Serie zum Coronavirus - Seit drei Monaten arbeitet Reto Brennwald an einem Film über Covid-19 – auf eigene Kosten. In der Serie zum Coronavirus spricht der TV-Journalist über seine Motivation, fehlende kritische Fragen und sogenannte «Coronaleugner».

von Matthias Ackeret

Herr Brennwald, Sie haben einen Film über die Coronazeit gemacht. Was ist Ihre Motivation?

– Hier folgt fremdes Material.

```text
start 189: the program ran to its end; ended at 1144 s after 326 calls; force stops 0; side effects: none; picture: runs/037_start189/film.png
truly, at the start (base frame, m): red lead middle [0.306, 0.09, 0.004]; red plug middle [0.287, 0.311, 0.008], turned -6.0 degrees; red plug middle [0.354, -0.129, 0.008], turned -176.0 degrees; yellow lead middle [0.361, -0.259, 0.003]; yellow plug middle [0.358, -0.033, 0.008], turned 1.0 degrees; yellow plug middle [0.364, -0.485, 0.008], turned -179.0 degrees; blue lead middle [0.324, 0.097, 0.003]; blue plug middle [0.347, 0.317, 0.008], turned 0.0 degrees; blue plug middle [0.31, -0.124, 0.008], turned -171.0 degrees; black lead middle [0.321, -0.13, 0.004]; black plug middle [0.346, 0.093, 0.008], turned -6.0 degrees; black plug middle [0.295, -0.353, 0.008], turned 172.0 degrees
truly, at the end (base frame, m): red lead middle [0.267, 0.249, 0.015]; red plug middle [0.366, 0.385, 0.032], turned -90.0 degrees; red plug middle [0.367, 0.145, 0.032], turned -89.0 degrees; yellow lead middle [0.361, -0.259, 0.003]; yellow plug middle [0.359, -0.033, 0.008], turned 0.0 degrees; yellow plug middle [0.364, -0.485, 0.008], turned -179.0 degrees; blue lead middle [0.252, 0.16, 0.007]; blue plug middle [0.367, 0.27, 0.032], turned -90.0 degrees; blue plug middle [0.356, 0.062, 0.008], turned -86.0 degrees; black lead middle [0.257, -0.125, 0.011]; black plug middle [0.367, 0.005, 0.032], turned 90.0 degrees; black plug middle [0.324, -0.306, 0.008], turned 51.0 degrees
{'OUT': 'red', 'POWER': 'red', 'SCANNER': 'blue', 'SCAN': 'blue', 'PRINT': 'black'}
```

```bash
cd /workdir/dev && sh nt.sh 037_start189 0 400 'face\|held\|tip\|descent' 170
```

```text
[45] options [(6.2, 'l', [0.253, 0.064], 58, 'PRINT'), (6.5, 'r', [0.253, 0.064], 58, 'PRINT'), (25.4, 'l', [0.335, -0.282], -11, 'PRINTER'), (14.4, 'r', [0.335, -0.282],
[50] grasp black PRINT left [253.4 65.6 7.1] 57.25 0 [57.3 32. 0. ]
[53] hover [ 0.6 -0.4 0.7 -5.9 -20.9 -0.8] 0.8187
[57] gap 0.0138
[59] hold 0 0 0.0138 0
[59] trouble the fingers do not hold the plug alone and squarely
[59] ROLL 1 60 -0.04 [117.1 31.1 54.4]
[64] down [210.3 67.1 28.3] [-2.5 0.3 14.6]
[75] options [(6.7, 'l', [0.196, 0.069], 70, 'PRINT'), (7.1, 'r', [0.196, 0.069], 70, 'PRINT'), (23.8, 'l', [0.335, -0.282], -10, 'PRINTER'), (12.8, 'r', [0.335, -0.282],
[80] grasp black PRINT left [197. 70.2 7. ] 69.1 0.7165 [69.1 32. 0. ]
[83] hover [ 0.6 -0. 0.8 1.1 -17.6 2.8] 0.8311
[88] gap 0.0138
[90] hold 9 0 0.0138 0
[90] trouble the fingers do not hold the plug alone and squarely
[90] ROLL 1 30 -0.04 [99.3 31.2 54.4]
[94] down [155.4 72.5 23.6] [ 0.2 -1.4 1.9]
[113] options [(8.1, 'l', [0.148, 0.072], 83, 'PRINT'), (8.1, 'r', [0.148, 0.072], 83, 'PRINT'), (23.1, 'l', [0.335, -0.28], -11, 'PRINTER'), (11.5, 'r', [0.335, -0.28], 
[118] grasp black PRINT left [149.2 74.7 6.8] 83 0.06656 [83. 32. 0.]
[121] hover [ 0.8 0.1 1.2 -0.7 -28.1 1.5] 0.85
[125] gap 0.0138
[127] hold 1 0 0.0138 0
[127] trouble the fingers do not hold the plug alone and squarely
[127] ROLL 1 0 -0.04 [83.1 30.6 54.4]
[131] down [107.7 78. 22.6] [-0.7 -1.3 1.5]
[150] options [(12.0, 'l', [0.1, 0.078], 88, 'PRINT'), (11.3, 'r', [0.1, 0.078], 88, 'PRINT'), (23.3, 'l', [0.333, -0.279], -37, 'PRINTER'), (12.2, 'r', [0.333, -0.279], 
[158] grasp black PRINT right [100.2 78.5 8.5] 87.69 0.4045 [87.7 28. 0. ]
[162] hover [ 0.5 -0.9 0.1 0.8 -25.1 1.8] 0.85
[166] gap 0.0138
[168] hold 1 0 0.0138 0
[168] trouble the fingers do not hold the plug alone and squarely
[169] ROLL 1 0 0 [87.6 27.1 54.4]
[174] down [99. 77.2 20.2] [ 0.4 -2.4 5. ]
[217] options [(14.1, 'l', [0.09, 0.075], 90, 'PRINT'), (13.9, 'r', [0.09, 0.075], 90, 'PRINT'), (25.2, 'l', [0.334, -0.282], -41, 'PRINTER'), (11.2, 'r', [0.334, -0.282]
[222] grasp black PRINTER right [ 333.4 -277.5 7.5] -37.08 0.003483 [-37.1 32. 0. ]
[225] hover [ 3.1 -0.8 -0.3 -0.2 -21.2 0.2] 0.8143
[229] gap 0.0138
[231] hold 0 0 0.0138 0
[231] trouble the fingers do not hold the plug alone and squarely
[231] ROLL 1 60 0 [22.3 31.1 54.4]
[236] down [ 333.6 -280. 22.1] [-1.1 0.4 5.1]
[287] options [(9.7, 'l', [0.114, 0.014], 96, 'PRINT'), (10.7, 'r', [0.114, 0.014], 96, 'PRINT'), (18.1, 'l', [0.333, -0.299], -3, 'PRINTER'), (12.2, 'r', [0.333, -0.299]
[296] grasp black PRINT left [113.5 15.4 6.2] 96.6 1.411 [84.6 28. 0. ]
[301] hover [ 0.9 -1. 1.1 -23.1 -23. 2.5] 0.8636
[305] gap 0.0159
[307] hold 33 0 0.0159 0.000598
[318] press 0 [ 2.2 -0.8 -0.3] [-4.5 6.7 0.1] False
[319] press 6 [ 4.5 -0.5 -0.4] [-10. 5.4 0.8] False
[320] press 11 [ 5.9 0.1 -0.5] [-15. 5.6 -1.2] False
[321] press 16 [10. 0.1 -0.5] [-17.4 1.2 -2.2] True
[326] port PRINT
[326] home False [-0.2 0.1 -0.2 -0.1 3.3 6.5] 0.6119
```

Ich hatte durch Corona plötzlich viel Zeit und habe mich intensiv damit befasst. Am Anfang hatte ich grossen Respekt vor der Pandemie, aber je länger je mehr irritierte mich die einseitige Berichterstattung und die wenig durchschaubaren Zahlen. Ich war auch erstaunt, dass sehr oft dieselben Experten interviewt wurden. Und als dann zum Beispiel Professor Pietro Vernazza eine etwas andere Sichtweise einbrachte, wunderte ich mich, wie scharf er angegriffen wurde. Er war schon vor seinem grossen Interview in der Sonntagszeitung in meiner Sendung und ich bekam viele Reaktionen von Zuschauern, die dankbar dafür waren. Dass kritische Stimmen plötzlich diffamiert wurden, betraf mich auch selber, obwohl ich in meinen Kommentaren immer versuchte, sachlich zu sein.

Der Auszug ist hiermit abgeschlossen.